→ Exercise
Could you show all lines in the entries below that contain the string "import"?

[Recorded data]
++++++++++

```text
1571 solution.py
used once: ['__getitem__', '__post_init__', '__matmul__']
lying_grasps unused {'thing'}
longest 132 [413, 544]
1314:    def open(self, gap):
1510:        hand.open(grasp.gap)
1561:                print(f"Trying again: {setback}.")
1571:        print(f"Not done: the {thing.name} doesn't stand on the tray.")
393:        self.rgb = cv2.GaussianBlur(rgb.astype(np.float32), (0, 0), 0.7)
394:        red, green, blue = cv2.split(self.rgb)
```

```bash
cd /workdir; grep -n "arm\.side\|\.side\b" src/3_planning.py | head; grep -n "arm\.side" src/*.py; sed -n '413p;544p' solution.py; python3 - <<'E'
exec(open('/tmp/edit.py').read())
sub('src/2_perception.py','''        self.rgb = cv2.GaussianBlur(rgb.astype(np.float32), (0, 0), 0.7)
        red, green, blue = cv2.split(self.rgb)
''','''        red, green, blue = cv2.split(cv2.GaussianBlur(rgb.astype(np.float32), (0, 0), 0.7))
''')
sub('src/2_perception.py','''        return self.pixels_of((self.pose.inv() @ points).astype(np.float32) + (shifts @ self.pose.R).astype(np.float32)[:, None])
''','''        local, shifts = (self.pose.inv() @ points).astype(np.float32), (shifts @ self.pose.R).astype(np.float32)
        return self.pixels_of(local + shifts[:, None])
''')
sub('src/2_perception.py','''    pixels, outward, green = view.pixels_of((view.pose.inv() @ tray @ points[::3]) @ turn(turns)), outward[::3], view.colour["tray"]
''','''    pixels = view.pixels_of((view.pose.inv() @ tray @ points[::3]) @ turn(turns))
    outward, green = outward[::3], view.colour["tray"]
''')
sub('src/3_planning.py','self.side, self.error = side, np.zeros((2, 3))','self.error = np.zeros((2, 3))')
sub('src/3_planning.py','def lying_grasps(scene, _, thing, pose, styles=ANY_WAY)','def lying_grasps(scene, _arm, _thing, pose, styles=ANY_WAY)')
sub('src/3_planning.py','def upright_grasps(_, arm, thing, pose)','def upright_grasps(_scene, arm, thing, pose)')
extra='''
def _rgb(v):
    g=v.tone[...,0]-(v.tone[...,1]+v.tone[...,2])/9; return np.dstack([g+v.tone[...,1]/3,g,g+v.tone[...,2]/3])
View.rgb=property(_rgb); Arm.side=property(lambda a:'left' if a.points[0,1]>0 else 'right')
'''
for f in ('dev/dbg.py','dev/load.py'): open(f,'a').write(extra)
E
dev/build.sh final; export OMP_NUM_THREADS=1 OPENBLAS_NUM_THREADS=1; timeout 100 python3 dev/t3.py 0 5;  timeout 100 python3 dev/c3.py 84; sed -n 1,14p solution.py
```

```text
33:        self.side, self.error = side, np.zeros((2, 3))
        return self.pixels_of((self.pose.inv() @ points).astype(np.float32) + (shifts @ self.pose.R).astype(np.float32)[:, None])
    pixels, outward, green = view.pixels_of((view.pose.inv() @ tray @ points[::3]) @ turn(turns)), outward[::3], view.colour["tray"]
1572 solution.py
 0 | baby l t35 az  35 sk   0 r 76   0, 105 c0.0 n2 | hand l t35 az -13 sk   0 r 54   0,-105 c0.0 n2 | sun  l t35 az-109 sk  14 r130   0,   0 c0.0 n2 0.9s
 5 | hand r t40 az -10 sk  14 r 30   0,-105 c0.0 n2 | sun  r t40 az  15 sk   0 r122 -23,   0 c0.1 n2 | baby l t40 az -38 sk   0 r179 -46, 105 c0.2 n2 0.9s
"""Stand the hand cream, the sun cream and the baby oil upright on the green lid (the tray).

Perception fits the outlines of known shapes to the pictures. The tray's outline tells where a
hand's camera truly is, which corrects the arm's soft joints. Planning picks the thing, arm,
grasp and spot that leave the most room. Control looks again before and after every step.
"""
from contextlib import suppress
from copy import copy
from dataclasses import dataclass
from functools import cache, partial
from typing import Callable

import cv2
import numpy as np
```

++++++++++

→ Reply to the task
from contextlib import suppress
from copy import copy
from dataclasses import dataclass
from functools import cache, partial
from typing import Callable
import cv2
import numpy as np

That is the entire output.